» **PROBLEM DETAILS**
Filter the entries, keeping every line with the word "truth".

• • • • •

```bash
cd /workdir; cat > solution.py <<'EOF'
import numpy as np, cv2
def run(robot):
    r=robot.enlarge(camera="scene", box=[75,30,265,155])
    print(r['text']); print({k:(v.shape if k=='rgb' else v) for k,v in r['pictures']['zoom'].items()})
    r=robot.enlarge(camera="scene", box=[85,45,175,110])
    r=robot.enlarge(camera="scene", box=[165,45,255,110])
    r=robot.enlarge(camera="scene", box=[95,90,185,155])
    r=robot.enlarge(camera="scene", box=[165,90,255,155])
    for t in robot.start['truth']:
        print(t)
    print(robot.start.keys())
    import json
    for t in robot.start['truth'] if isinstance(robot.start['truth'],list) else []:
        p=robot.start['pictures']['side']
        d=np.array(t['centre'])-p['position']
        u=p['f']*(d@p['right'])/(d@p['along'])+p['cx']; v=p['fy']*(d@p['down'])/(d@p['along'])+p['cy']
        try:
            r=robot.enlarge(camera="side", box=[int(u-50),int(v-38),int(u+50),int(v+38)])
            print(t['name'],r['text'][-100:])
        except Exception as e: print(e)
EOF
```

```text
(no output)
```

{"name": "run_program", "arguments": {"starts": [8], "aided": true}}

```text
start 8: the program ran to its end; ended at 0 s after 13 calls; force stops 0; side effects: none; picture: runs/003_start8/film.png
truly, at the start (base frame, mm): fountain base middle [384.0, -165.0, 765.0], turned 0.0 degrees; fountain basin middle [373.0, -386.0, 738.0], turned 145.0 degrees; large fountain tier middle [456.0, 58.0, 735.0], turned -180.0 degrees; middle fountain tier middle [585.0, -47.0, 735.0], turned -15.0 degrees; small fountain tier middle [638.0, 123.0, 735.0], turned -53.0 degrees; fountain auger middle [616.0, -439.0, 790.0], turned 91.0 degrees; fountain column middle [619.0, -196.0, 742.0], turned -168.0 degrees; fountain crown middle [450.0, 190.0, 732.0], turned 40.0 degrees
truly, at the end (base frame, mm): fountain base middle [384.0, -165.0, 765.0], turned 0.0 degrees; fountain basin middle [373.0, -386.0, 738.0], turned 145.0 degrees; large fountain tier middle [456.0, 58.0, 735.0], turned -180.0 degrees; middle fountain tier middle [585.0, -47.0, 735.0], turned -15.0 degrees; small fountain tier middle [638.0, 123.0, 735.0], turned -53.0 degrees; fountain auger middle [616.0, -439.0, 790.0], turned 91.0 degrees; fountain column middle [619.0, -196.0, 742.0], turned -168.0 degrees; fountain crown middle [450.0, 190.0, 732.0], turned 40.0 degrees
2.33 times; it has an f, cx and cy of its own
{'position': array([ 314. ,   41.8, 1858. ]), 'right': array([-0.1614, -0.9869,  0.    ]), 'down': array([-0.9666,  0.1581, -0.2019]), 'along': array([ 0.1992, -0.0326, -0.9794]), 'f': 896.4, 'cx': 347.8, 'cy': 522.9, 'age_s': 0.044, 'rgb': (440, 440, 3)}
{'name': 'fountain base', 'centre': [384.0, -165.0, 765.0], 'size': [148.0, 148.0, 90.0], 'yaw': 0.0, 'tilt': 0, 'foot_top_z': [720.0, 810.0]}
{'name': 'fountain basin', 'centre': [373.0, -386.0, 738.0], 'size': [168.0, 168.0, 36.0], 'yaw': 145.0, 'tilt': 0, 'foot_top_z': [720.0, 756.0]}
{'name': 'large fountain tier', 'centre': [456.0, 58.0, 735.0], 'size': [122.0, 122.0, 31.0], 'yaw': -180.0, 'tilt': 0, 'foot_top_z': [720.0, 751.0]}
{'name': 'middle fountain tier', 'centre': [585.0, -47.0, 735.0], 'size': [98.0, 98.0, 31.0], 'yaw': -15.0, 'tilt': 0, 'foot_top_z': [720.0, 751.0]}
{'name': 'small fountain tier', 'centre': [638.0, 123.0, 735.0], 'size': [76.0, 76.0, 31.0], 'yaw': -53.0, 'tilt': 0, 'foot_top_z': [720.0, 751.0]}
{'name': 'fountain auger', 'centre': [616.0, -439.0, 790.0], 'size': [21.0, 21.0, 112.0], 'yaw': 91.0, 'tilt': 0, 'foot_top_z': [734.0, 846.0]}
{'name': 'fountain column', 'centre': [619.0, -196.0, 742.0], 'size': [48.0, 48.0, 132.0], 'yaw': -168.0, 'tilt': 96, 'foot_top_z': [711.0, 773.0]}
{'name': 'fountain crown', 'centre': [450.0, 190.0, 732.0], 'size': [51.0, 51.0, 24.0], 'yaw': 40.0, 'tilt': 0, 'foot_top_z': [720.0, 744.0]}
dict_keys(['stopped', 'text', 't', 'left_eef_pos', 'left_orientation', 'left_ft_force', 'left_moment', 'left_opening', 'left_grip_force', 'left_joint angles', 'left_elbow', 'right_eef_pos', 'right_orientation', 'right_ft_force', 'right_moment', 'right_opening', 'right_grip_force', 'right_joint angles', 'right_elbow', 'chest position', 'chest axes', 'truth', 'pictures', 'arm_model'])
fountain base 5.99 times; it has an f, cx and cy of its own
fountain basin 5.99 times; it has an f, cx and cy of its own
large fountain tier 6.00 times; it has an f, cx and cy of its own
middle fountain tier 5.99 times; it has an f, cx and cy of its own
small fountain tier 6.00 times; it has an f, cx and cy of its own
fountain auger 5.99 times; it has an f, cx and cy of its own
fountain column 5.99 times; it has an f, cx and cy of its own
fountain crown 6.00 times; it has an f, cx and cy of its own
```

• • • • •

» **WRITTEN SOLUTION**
    for t in robot.start['truth']:
    for t in robot.start['truth'] if isinstance(robot.start['truth'],list) else []:
dict_keys(['stopped', 'text', 't', 'left_eef_pos', 'left_orientation', 'left_ft_force', 'left_moment', 'left_opening', 'left_grip_force', 'left_joint angles', 'left_elbow', 'right_eef_pos', 'right_orientation', 'right_ft_force', 'right_moment', 'right_opening', 'right_grip_force', 'right_joint angles', 'right_elbow', 'chest position', 'chest axes', 'truth', 'pictures', 'arm_model'])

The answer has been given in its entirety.